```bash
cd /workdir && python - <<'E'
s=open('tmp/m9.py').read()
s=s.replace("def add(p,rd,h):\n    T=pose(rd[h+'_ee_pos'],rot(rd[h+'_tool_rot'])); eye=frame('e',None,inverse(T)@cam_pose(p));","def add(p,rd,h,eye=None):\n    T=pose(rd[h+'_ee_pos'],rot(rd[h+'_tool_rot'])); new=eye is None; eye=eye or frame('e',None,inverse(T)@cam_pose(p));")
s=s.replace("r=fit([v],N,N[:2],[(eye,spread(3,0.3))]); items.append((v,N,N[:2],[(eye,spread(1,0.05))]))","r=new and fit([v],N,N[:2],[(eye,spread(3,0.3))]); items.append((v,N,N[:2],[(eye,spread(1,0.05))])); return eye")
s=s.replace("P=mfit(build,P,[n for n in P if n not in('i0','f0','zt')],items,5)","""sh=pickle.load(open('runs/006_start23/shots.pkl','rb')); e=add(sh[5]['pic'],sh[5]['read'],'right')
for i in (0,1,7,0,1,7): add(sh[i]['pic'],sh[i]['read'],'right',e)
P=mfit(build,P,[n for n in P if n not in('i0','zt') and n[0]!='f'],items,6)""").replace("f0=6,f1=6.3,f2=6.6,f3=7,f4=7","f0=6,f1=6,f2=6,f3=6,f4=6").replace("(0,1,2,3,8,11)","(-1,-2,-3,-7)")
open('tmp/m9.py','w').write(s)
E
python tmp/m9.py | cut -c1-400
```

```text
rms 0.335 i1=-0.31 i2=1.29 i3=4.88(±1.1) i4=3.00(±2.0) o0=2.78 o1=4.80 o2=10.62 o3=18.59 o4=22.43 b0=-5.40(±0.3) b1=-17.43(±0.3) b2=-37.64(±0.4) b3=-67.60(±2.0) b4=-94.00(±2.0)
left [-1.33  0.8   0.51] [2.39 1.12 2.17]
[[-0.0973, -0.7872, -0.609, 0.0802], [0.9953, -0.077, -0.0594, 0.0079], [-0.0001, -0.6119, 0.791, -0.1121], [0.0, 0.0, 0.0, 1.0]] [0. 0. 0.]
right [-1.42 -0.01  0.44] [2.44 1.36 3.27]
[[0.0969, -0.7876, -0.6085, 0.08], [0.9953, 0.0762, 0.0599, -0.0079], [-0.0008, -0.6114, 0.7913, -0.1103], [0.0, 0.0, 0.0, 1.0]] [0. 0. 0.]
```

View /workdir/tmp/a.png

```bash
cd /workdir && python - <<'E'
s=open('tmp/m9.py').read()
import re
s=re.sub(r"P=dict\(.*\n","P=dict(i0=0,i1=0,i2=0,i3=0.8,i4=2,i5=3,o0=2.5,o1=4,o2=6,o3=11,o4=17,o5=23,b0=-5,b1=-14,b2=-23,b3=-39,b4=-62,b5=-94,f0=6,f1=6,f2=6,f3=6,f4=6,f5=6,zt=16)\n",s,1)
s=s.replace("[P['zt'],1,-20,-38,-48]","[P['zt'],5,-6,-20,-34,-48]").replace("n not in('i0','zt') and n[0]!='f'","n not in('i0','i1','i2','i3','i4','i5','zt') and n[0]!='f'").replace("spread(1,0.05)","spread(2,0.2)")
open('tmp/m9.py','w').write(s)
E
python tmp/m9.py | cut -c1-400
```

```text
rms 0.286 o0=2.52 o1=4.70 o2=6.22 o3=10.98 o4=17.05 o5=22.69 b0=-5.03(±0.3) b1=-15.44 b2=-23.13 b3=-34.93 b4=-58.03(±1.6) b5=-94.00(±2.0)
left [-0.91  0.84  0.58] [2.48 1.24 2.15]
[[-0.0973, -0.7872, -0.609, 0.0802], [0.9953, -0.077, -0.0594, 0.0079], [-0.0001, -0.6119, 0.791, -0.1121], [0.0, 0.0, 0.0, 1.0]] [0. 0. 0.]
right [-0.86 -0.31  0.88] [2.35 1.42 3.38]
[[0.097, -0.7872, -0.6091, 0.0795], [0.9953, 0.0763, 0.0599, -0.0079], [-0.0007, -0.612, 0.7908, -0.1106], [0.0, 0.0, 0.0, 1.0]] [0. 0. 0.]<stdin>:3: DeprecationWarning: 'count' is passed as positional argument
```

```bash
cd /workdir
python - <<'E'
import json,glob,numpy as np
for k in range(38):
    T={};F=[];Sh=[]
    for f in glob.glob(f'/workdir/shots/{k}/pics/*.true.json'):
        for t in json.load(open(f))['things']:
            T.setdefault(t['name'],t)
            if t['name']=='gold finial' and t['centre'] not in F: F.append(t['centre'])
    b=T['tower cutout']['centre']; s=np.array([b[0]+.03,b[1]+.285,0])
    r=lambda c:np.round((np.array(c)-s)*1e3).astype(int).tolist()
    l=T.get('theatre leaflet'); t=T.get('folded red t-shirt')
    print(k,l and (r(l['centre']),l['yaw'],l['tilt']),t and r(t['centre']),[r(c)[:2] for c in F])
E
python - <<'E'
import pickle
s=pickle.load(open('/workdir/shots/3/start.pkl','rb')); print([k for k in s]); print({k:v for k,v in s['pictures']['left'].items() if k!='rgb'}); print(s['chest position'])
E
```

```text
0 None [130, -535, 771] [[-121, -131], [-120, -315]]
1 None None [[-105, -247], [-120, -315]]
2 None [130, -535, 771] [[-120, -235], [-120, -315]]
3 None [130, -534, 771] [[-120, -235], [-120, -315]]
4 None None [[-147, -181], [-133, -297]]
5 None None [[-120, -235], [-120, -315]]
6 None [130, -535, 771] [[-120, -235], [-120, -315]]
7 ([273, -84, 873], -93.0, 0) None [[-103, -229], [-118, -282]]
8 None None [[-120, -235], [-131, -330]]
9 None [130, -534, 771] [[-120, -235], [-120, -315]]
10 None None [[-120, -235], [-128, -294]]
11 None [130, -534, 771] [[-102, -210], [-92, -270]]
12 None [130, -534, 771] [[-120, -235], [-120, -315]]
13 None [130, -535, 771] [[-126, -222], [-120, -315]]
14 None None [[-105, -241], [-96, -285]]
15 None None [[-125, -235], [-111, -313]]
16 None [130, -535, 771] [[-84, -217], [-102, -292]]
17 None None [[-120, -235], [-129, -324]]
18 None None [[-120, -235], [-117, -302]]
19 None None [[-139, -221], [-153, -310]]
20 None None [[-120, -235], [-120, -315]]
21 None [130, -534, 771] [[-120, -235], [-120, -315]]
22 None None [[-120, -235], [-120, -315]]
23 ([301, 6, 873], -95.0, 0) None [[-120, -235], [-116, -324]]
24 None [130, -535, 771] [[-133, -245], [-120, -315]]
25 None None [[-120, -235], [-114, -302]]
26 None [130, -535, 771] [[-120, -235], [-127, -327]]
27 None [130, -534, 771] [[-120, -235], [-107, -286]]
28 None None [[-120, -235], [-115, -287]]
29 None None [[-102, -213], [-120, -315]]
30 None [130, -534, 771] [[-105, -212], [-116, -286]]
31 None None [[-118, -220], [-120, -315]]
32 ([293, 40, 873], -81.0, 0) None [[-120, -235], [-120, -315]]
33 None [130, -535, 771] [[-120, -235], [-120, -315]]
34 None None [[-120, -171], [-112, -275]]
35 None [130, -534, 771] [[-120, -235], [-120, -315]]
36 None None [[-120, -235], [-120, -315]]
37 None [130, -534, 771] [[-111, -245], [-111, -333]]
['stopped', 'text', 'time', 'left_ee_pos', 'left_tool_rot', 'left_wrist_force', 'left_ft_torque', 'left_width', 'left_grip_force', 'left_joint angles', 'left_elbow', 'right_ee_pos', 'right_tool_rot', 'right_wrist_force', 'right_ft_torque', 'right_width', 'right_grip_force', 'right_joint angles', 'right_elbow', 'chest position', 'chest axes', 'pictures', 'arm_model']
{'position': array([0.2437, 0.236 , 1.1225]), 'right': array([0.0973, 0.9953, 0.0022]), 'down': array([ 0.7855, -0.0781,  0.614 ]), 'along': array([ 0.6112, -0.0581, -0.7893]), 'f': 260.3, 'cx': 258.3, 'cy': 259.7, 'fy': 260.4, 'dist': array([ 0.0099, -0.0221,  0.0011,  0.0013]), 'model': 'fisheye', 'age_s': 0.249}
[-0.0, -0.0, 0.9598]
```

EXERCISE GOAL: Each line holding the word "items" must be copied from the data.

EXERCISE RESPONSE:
s=s.replace("r=fit([v],N,N[:2],[(eye,spread(3,0.3))]); items.append((v,N,N[:2],[(eye,spread(1,0.05))]))","r=new and fit([v],N,N[:2],[(eye,spread(3,0.3))]); items.append((v,N,N[:2],[(eye,spread(1,0.05))])); return eye")
s=s.replace("P=mfit(build,P,[n for n in P if n not in('i0','f0','zt')],items,5)","""sh=pickle.load(open('runs/006_start23/shots.pkl','rb')); e=add(sh[5]['pic'],sh[5]['read'],'right')
P=mfit(build,P,[n for n in P if n not in('i0','zt') and n[0]!='f'],items,6)""").replace("f0=6,f1=6.3,f2=6.6,f3=7,f4=7","f0=6,f1=6,f2=6,f3=6,f4=6").replace("(0,1,2,3,8,11)","(-1,-2,-3,-7)")
s=pickle.load(open('/workdir/shots/3/start.pkl','rb')); print([k for k in s]); print({k:v for k,v in s['pictures']['left'].items() if k!='rgb'}); print(s['chest position'])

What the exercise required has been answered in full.